Schwab acknowledged that the attorneys’ collective-bargaining agreement is covered by the NLRA but argued that constitutional rights should supersede federal labor law.
He insisted that the effects of the suit would be “extremely limited” to organizations that are “intertwined” with the government — such as public defender organizations — and would not affect other private organizations that receive government contracts. “We are not seeking a broad application of the First Amendment or of Janus specifically to all private sector workers,” he said.
But Seth Goldstein, a longtime lawyer representing workers in various unions, said the suit presents a “foolish argument.”
“This is a backdoor way to get ‘right to work’ instead of pursuing it legislatively, which they know they can’t because the American people support labor unions,” Goldstein said, referring to state laws that allow union members in the private sector to opt out of paying dues.
“It’s obvious that this organization will go to any length to destroy workers’ rights and the NLRA,” he said of the Liberty Justice Center.
Frustration with resolutions
Levine and Popper are especially frustrated with their union because the fees they pay “subsidize speech that they disagree with,” according to the suit.
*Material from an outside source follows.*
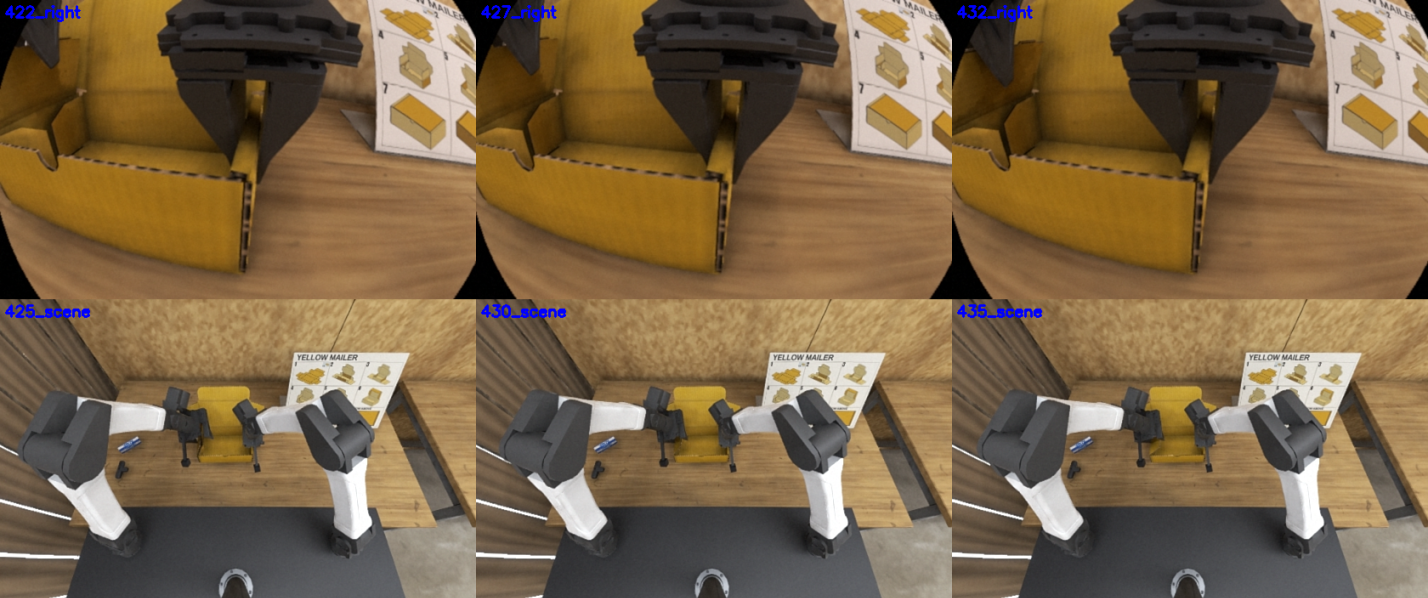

The speech in question is two resolutions passed in a majority vote by members of the ALAA 2022 and 2023 that the pair argue are antisemitic.
The 2023 resolution called for a cease-fire in the conflict in the Gaza Strip, an end to “Israeli apartheid and the occupation and blockade of Palestinian land, sea, and air by Israeli military forces,” and refers several times to Israel’s incursion into the Gaza Strip as a genocide. It passed by a two-to-one margin in a December vote by union members.
Before the vote, Legal Aid Society management reportedly told the union’s membership in a captive audience meeting that the resolution was antisemitic and two members at the Legal Aid Society of Nassau County sued the local to block the vote.
A judge eventually threw out that suit and the vote proceeded.
Congressional Republicans have since voiced their displeasure with that resolution and in March, Congresswoman Virginia Foxx (R-North Carolina), the chair of the Committee on Education and the Workforce, subpoenaed the ALAA for documents related to the resolution. The union has refused to comply with that subpoena.
“The city vehemently stands against all forms of hate speech,” a spokesperson for the city’s Law Department said in a statement when asked about the suit. “We’ll review the case once served.”
Herbert, the Hunter College professor, said this is the first time he has come across an argument applying Janus in this manner. He said he expects the lawyers’ suit will be dismissed because of both its massive implications for private-sector unions and because it implicitly challenges the NLRB’s authority.